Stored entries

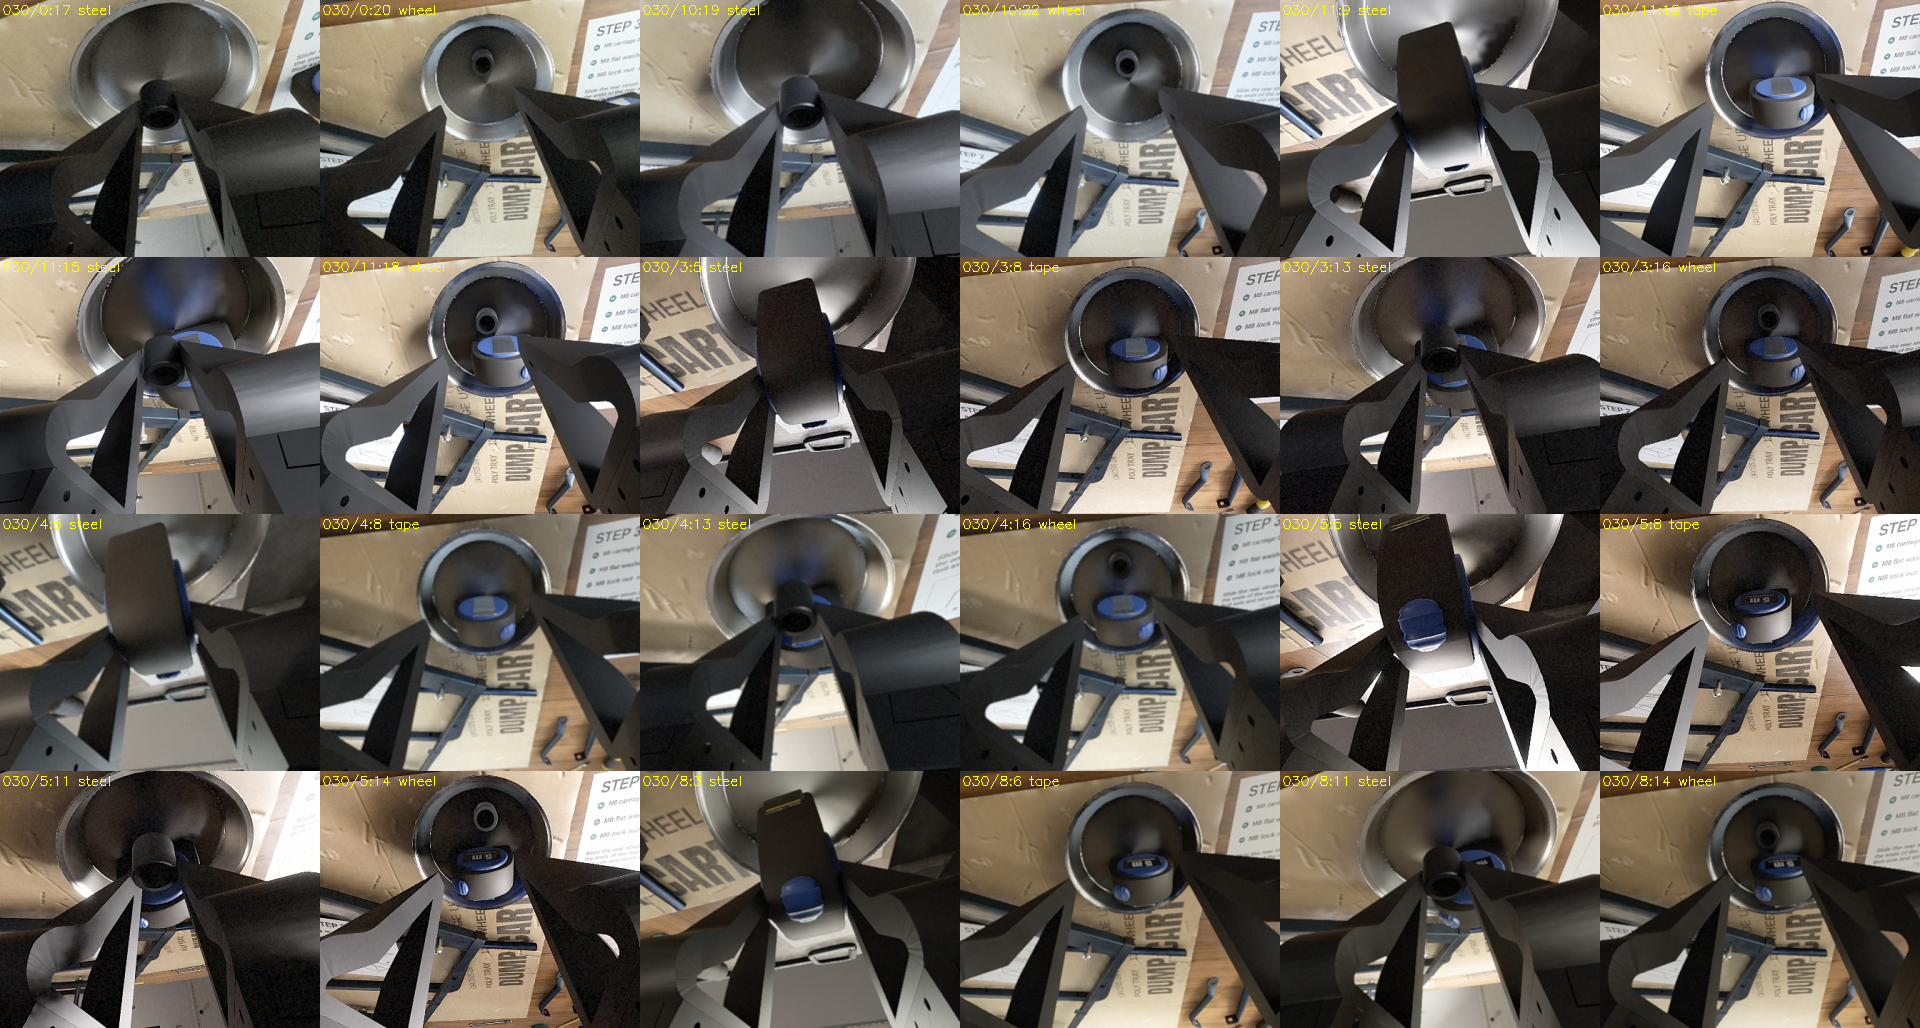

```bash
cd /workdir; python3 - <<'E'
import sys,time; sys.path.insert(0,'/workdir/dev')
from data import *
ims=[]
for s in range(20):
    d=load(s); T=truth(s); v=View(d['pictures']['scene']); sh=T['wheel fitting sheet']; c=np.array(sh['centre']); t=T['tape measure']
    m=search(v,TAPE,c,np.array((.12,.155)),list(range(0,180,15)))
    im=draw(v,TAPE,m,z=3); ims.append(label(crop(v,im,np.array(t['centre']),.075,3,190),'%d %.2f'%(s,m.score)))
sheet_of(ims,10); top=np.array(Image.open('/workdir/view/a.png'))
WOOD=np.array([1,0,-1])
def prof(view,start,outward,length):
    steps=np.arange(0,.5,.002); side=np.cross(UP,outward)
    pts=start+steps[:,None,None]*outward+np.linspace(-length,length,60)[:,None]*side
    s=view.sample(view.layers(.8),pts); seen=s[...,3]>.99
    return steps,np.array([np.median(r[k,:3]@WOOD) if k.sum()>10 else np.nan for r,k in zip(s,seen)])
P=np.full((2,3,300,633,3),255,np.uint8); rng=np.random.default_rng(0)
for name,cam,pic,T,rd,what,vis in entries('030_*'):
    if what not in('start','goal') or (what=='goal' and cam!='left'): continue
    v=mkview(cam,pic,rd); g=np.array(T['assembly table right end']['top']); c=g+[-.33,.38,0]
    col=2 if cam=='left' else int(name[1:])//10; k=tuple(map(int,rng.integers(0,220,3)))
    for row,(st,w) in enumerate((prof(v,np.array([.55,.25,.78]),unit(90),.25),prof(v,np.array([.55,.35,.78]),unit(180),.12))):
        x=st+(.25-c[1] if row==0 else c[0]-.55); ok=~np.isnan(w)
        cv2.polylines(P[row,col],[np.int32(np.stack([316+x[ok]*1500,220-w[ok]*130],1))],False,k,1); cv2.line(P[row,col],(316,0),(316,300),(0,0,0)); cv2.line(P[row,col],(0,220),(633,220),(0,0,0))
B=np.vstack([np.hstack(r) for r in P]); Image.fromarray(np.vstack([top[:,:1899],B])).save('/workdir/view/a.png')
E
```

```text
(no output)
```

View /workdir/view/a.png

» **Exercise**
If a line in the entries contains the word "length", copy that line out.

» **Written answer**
def prof(view,start,outward,length):
    pts=start+steps[:,None,None]*outward+np.linspace(-length,length,60)[:,None]*side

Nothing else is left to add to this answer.